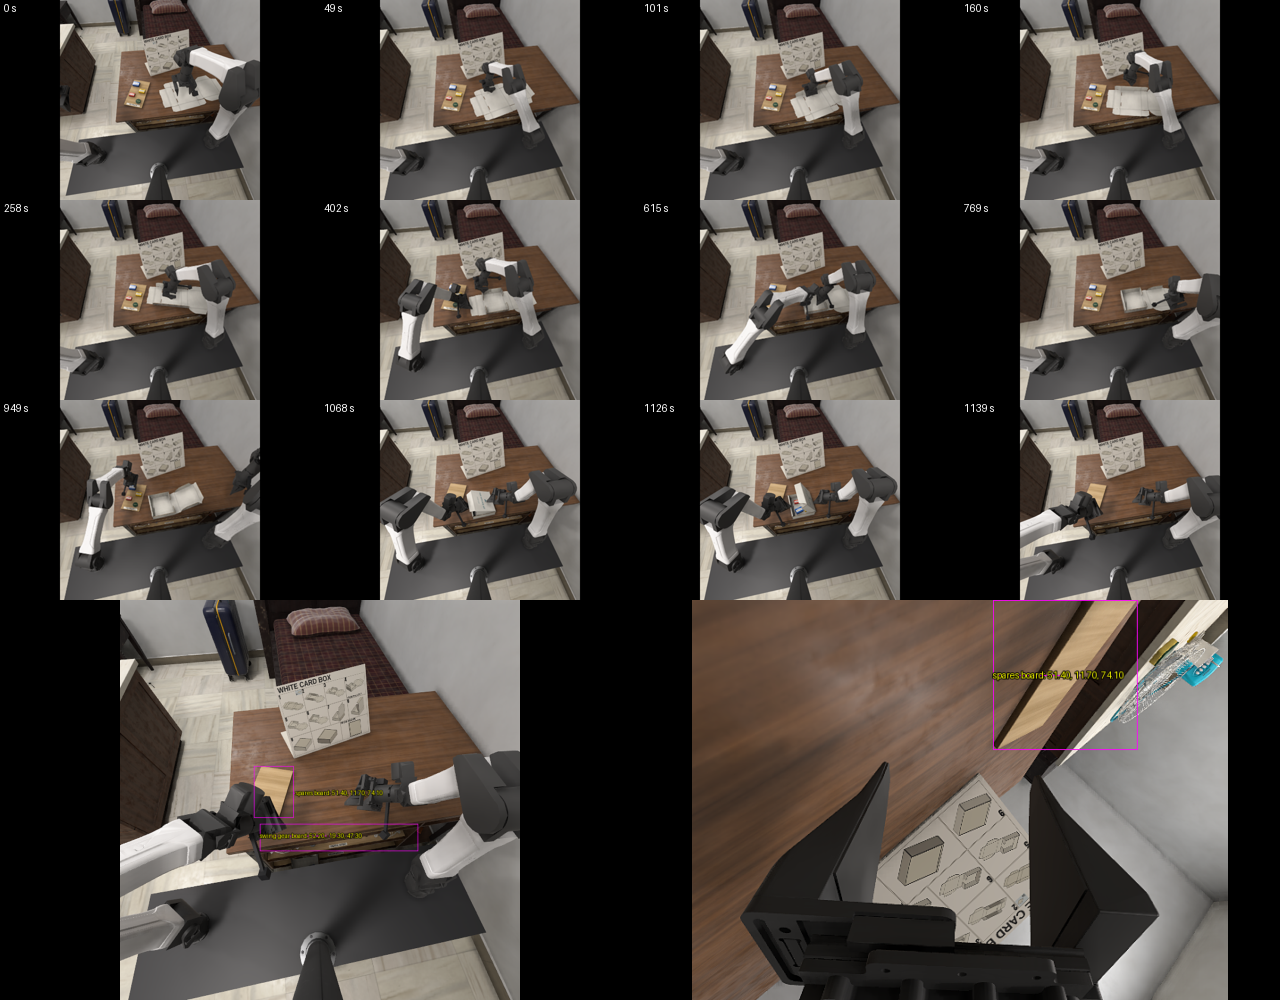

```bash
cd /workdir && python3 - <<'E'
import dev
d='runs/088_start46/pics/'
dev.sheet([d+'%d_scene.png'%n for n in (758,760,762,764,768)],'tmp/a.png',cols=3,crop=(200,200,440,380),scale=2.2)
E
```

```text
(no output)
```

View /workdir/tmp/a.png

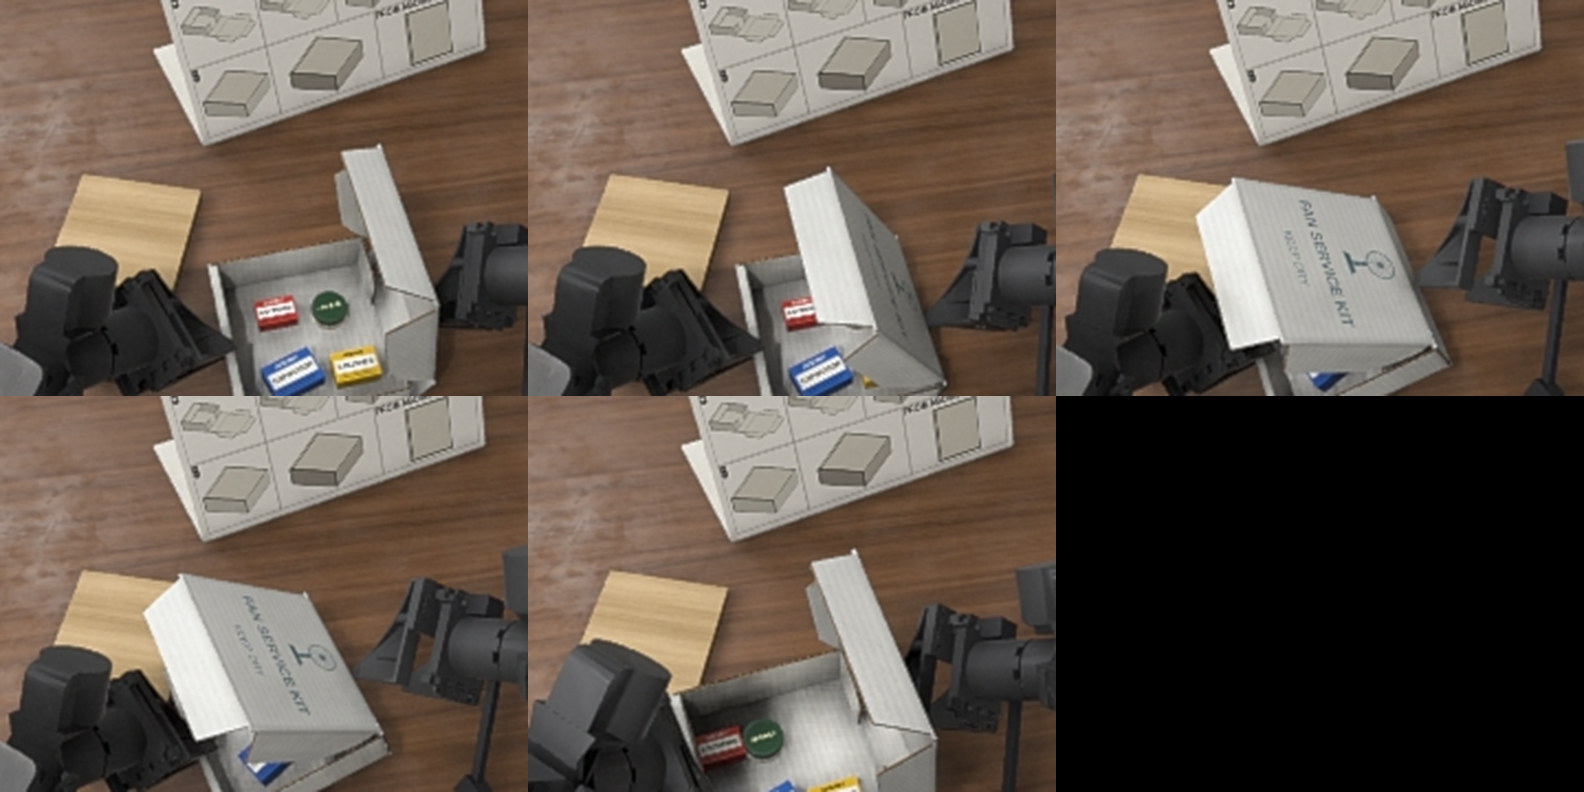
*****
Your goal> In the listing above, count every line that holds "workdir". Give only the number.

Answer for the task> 2